Алика мило улыбнулась.
— Если вас не затруднит.
— Для красивой женщины у меня всегда найдётся время, — он взял её дрогнувшую ладонь и поднёс к губам. Его племянники переглянулись, а затем Алика поймала на себе заинтересованный взгляд Бесо.
— Мне, наверное, уже пора. Спасибо за угощение.
— Вас подвезти? — предложил Зураб. — Я могу вызвать вам такси, если вы опасаетесь садиться в машину с незнакомцем.
— Не стоит, я пройдусь пешком.
— На шпильках? — Зураб недоумённо поднял брови.
— Вы удивитесь, когда узнаете, сколько может пройти женщина на шпильках. Я привыкла.
— Возьмите визитку. Здесь мой личный телефон, — он вынул из кармана пиджака золотой «Паркер» и быстро черкнул несколько цифр на обороте. Алика спрятала картонный прямоугольник в сумочку и поднялась. Мужчины, как по команде, поднялись тоже.
— Очень рад знакомству с вами. Вы женщина удивительной красоты, — на этот раз Зураб сердечно улыбнулся ей.
— Я тоже рада, Зураб Нотарович. Бесо, Тимур, — она кивнула племянникам Зураба.
Зураб проводил её до выхода, галантно поцеловав руку на прощание. Выйдя из ресторана, она вытерла ладонь о платье и нервно закурила. Ей совсем не хотелось сближаться с этим кавказцем. Он не был похож на тех лохов, которых она дурила по приказу Осокина ранее. Те сразу попадали под влияние её магнетических женских чар, ей даже не нужно было прилагать ни единого усилия. Достаточно было просто улыбаться и позволять им очаровываться. А этот мужчина был другим. Умным, хитрым, жестоким. Ей казалось, что от него пахло кровью, и этот запах не мог скрыть дорогой одеколон «Фаренгейт».

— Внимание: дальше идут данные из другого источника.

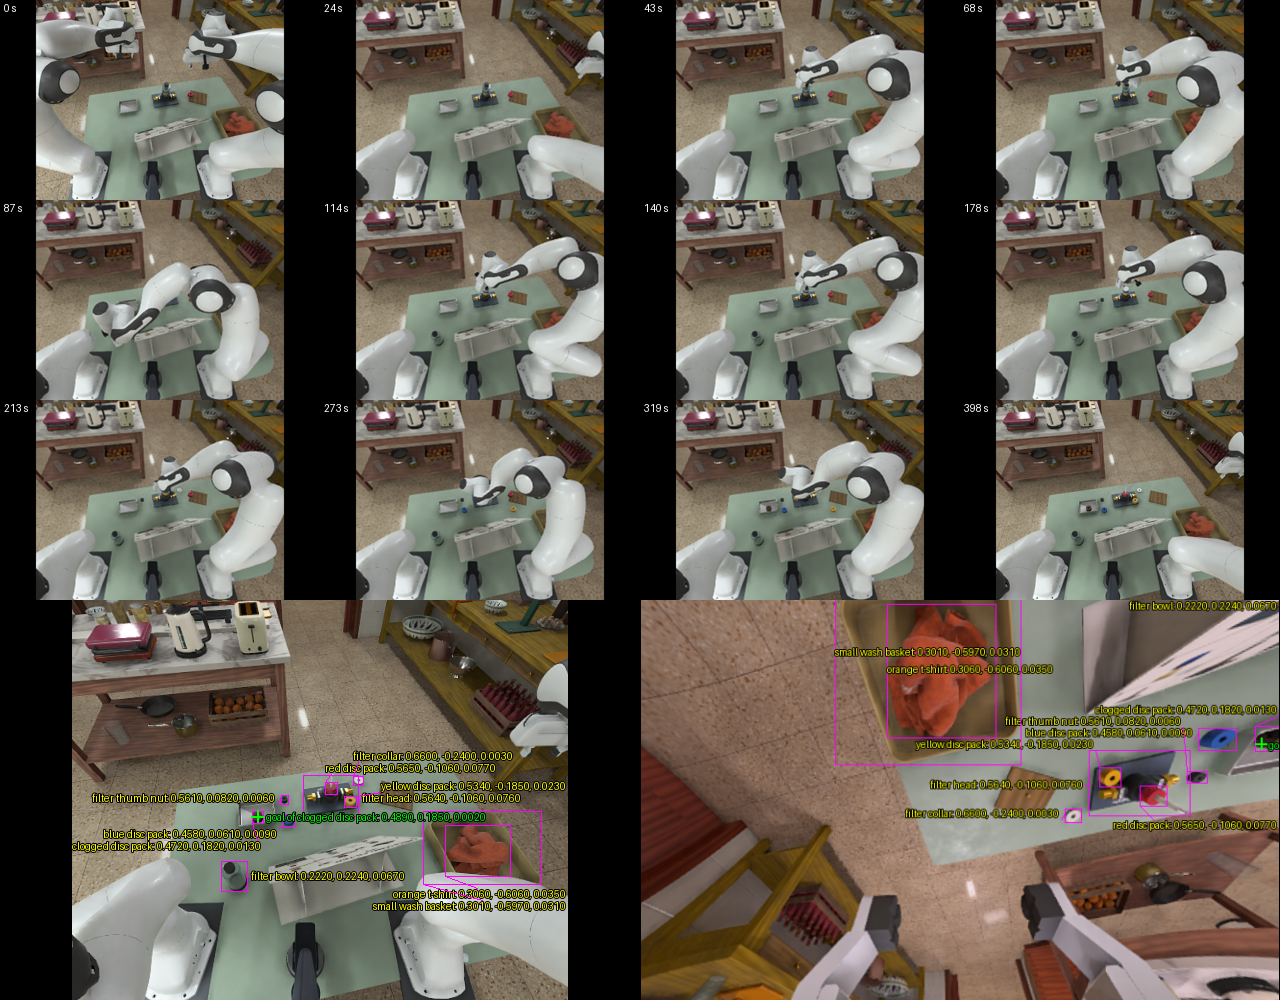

Двое мужчин в чёрных кожаных куртках вышли вслед за нею. У одного был нехороший взгляд убийцы и лицо, испещрённое шрамами. Алика быстро навесила на лицо скучающее выражение и отшвырнула сигарету на тротуар. Взбила волосы лёгким движением руки и, перекинув сумочку на другое плечо, быстро зашагала по проспекту.